People who hate candy corn love telling you.
Showing that you can fit your fist in your mouth on the first date is only sexy if you can get it back out afterwards
Commercial for elbows:
A frustrated man steers his car with totally straight arms. “Why did I go with the cheap arms?!”
Narrator: “Elbows”
With inflation, it would be Mambo No. 6.59 in 2013
i’m the guy who made the vaccine cards slightly bigger than wallet sized
2:10 – perfect popcorn
2:13 – firefighters on scene
Dear people who write “That’s it. That’s the tweet” at the end, we know it’s a tweet. It’s Twitter. Can’t be a tax return.
If you can’t handle me at my worst you’re really missing out on some interesting things to tell your therapist
manure salesmen ask ”do you want flies with that?”

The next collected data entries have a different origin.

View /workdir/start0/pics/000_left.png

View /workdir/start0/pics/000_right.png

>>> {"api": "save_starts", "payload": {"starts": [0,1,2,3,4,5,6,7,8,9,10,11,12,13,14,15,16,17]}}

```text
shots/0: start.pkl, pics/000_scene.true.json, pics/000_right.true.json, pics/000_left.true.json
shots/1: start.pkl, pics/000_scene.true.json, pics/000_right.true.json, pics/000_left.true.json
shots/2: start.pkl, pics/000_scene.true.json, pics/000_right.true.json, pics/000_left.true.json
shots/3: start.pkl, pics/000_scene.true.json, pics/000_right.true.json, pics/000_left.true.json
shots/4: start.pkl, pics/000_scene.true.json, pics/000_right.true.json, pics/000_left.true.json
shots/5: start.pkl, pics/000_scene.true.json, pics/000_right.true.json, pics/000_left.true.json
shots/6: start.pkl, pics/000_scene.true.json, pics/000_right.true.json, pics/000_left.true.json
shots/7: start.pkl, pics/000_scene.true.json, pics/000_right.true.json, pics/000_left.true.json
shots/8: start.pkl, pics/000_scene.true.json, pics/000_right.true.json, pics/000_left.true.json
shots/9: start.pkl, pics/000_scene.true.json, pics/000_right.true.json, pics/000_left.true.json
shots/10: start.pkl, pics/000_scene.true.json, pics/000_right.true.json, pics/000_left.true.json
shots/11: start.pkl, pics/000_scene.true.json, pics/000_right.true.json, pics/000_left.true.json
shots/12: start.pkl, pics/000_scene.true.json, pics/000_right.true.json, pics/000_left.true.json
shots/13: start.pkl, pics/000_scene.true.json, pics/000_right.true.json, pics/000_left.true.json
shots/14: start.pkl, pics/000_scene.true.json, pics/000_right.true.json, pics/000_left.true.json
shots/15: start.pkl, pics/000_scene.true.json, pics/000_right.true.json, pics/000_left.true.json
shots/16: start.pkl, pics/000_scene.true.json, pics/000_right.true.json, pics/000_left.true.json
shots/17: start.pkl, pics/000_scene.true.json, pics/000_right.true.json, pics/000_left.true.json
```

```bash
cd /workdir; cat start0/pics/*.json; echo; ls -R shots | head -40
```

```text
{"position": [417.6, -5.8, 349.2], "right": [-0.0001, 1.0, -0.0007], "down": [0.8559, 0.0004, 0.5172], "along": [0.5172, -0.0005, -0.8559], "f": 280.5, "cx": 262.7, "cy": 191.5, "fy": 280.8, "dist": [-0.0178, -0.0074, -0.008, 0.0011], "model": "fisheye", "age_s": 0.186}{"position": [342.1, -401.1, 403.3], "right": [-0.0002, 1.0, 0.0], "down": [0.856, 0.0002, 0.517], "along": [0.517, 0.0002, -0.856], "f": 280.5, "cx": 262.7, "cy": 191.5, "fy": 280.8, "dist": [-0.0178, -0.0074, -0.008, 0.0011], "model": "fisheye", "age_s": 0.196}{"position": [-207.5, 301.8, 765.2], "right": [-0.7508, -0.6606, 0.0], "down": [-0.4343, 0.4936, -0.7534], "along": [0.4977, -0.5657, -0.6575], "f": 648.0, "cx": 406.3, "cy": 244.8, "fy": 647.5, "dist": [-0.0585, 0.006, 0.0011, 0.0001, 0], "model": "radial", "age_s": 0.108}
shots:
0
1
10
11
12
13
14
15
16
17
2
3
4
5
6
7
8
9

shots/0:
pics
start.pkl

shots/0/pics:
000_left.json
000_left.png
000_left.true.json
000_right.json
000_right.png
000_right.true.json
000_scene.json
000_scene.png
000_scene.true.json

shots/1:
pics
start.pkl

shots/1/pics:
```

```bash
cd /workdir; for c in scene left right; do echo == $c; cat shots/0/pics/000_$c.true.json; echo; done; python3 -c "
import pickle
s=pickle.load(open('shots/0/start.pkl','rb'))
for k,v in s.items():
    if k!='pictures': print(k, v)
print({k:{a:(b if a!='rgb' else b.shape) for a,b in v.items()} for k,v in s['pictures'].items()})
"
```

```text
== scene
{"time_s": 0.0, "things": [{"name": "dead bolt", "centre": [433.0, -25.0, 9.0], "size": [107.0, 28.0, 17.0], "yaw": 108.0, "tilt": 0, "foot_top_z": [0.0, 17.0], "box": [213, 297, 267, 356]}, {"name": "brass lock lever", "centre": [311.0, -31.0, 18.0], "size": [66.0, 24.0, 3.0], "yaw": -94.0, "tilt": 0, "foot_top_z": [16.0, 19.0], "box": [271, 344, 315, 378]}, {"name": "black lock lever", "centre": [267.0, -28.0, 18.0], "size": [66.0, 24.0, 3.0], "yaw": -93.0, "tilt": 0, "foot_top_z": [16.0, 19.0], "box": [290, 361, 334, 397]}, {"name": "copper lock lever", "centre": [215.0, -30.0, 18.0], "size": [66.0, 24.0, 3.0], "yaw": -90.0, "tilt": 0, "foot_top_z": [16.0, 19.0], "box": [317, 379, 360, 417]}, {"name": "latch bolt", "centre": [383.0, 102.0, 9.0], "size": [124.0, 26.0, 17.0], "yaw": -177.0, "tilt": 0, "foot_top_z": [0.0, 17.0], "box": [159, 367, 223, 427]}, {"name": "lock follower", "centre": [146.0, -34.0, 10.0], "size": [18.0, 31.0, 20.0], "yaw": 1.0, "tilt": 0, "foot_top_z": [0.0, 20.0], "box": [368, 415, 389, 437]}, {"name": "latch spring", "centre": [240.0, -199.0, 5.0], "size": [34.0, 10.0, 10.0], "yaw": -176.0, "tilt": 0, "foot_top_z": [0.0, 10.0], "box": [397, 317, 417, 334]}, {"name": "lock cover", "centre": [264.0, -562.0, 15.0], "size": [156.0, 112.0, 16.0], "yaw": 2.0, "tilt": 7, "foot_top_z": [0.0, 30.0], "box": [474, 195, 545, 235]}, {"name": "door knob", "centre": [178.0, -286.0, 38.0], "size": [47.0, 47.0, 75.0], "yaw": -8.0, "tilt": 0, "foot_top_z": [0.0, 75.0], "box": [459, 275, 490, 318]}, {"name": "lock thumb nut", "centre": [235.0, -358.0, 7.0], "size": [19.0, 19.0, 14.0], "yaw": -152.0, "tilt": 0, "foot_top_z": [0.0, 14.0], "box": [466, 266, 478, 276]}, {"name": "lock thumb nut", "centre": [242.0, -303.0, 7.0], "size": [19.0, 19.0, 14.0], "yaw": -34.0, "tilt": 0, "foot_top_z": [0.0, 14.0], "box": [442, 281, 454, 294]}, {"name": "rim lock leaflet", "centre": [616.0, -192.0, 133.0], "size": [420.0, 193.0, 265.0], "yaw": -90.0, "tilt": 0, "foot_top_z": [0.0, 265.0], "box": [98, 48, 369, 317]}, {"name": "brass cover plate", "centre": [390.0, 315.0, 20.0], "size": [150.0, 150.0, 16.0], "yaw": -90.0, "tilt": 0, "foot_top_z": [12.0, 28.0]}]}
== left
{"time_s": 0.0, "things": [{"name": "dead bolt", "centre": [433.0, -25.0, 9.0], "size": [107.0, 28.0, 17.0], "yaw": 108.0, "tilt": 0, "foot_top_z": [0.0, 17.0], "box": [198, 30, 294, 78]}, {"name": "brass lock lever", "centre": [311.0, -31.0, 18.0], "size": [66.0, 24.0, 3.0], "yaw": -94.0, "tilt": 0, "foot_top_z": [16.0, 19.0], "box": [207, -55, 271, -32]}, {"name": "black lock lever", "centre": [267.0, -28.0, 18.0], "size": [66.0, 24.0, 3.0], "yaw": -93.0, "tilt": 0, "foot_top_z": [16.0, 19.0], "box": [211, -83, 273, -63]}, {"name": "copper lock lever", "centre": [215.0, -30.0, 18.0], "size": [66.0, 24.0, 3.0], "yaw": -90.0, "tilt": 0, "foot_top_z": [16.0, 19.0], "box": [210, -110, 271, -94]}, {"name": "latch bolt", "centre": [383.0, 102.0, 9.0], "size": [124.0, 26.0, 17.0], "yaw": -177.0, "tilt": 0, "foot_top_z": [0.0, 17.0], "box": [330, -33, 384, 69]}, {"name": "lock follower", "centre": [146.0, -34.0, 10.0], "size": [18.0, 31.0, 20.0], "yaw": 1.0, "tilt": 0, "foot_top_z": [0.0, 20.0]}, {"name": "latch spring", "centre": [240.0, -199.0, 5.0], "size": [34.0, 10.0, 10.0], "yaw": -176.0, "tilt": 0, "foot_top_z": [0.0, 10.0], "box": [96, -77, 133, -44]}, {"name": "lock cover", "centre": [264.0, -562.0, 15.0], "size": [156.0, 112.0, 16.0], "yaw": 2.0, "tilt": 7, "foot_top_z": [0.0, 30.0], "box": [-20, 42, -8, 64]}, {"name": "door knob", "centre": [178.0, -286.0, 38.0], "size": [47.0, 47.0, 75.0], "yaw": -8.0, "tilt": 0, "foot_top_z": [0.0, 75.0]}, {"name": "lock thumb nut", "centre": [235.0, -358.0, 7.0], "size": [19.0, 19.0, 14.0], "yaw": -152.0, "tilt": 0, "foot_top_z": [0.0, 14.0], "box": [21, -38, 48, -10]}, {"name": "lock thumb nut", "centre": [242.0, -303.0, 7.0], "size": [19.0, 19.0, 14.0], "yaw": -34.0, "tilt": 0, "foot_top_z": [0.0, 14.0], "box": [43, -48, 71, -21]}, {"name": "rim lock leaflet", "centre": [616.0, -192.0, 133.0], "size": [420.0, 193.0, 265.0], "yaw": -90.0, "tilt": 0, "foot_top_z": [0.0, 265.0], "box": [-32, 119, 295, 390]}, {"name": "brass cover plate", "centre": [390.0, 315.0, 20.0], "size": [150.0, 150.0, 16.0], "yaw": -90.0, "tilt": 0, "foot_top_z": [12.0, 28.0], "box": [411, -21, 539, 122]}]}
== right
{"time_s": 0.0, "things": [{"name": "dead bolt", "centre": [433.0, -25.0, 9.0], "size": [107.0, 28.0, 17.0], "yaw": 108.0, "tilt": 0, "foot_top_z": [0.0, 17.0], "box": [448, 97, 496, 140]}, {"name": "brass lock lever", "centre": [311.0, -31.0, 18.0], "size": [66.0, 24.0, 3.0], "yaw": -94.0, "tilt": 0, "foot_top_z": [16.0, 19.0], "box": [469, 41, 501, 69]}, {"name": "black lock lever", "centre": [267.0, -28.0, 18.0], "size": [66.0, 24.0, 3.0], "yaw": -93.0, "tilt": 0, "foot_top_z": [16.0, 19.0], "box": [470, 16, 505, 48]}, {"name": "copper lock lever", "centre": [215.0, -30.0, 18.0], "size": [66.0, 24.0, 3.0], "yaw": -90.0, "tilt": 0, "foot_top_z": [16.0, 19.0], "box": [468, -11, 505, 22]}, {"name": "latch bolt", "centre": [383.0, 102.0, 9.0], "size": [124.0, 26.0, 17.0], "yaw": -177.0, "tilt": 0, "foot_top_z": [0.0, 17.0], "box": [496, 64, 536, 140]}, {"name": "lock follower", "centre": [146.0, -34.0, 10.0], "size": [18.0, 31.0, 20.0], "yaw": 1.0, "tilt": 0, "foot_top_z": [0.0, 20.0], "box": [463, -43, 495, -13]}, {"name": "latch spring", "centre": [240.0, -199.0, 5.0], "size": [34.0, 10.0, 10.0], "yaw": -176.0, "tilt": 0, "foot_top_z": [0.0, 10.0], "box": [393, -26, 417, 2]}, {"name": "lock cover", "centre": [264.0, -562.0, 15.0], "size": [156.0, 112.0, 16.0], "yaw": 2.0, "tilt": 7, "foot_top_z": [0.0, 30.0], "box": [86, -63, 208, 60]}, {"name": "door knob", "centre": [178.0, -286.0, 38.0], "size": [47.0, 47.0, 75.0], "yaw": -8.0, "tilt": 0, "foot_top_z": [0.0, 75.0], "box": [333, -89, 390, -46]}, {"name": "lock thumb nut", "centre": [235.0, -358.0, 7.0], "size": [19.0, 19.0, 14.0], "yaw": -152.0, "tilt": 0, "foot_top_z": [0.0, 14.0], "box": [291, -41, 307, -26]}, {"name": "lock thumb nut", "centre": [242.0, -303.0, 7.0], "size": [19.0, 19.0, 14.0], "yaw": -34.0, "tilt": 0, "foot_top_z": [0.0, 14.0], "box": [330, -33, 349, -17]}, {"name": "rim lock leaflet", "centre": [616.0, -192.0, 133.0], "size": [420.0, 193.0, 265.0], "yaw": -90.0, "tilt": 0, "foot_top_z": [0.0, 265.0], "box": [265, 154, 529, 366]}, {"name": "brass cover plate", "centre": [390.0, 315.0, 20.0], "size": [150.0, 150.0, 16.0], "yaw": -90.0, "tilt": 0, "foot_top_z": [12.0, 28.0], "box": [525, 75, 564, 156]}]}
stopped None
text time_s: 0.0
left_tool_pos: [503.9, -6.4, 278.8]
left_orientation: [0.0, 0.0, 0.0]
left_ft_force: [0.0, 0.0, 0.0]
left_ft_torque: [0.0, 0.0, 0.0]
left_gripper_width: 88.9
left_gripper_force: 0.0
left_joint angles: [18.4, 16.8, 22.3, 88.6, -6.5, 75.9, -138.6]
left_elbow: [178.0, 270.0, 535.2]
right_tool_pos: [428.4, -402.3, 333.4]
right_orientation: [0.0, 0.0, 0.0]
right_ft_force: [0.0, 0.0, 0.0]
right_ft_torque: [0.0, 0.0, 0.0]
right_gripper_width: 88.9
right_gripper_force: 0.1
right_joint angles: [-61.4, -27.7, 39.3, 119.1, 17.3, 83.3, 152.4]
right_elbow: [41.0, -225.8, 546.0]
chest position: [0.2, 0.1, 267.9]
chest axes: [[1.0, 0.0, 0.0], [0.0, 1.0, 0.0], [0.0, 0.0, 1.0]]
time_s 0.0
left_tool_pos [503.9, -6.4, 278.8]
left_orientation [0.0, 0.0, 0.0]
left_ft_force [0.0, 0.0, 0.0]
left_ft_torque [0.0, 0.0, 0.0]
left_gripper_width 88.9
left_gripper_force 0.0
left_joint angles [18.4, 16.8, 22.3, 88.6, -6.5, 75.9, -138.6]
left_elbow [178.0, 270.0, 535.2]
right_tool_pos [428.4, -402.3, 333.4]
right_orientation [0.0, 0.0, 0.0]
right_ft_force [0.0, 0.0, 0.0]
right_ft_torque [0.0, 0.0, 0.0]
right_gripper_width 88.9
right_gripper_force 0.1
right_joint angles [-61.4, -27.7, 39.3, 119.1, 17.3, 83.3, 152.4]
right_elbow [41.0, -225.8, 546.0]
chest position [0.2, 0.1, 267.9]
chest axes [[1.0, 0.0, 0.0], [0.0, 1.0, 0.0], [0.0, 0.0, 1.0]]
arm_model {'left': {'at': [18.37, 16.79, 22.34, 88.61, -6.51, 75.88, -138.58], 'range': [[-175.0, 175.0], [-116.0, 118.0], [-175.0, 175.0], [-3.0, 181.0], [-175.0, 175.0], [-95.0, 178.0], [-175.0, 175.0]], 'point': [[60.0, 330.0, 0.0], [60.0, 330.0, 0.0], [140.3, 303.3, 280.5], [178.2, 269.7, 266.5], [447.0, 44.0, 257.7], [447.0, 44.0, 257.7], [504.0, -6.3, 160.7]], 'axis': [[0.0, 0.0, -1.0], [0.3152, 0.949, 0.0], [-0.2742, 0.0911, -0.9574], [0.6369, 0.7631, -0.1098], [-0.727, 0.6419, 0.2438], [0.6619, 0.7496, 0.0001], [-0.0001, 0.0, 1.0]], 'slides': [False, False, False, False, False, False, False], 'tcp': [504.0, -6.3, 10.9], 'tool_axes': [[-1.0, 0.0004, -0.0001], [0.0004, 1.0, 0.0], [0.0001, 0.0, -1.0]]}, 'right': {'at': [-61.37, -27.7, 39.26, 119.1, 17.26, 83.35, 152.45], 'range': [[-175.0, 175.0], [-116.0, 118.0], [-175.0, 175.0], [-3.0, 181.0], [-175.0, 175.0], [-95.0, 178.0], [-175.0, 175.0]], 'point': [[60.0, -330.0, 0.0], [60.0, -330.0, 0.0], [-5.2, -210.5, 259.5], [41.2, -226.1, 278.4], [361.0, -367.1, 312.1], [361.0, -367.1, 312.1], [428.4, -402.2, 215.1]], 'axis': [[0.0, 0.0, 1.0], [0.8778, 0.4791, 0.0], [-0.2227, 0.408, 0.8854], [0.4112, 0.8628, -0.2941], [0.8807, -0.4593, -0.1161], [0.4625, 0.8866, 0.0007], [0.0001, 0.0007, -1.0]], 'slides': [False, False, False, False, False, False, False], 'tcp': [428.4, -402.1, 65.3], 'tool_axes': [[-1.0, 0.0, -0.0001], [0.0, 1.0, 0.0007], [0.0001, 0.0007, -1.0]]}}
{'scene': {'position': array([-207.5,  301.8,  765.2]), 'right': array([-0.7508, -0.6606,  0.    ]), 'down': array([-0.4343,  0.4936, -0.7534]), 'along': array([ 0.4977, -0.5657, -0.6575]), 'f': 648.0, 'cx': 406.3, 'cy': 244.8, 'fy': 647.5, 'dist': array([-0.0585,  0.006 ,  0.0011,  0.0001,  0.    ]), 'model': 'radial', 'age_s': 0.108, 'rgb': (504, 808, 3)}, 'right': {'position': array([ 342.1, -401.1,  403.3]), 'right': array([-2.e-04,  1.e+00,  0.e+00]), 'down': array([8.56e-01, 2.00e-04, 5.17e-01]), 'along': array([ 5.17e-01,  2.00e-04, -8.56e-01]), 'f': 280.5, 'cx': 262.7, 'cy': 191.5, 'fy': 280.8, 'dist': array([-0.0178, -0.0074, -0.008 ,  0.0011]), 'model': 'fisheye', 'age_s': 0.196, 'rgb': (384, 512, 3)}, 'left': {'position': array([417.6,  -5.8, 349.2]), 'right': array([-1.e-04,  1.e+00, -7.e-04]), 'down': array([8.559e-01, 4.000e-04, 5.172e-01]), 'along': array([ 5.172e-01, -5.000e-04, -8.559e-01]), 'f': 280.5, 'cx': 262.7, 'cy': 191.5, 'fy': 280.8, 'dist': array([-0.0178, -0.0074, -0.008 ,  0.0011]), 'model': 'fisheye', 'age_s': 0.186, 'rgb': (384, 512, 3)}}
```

Me: my Husband always wanted a Viking funeral
Friend: but weren’t you supposed to wait until he died to shoot him with a flaming arrow?
Me: ugh, that’s what the jury said too.
Guard: visiting hours are up.
Sure you look forward to the day your kids are independent adults and living on their own, but it’s a double edged sword because then it becomes even harder to avoid talking to your husband.
Flight Attendant: “Here is the extra blanket you asked for.”
Me: “Thanks. Could you jam it into that guy’s mouth?”
I think it broke my bf’s heart when I said he couldn’t have Salma Hayek for Valentine’s Day.
[garage sale]
ME: can I leave my children as collateral
LADY: you haven’t bought anything
What’s the deal with everyone liking unicorns? They’re horses with dildos on their heads. Dragons, people. DRAGONS.
Lets all Twittercide at the same time & not tell a Will Smith parody account, 1 dog account, & all the zombie people just to freak him out.
airline clerk: your bag is over 50 pounds so that’ll be an extra $25
me: yes, of course *checks high school physics notes* money reduces the impact of gravity on mass
I’m gonna tell the kids my diet dessert bars are full of broccoli so they won’t eat them
This is meant to give your cat a seat at the table but it could totally be a whack-a-mole game instead
Cop: can I see some id
Me: *gives him a napkin* keep the change
Cop: are you high
Me: yes sir
The toast is toasting in the toaster, because that’s where the toast toasts.
The jerk store called. *removes hat* I’m afraid there’s been an accident.
5yo to 3yo: Clean up these Legos or I won’t get to play on my iPad.
Yeah, my 5yo is gonna do great in middle management.
Dear trick-or-treaters: Would it kill you to say “thank you” when I hand you a freshly made egg salad sandwich?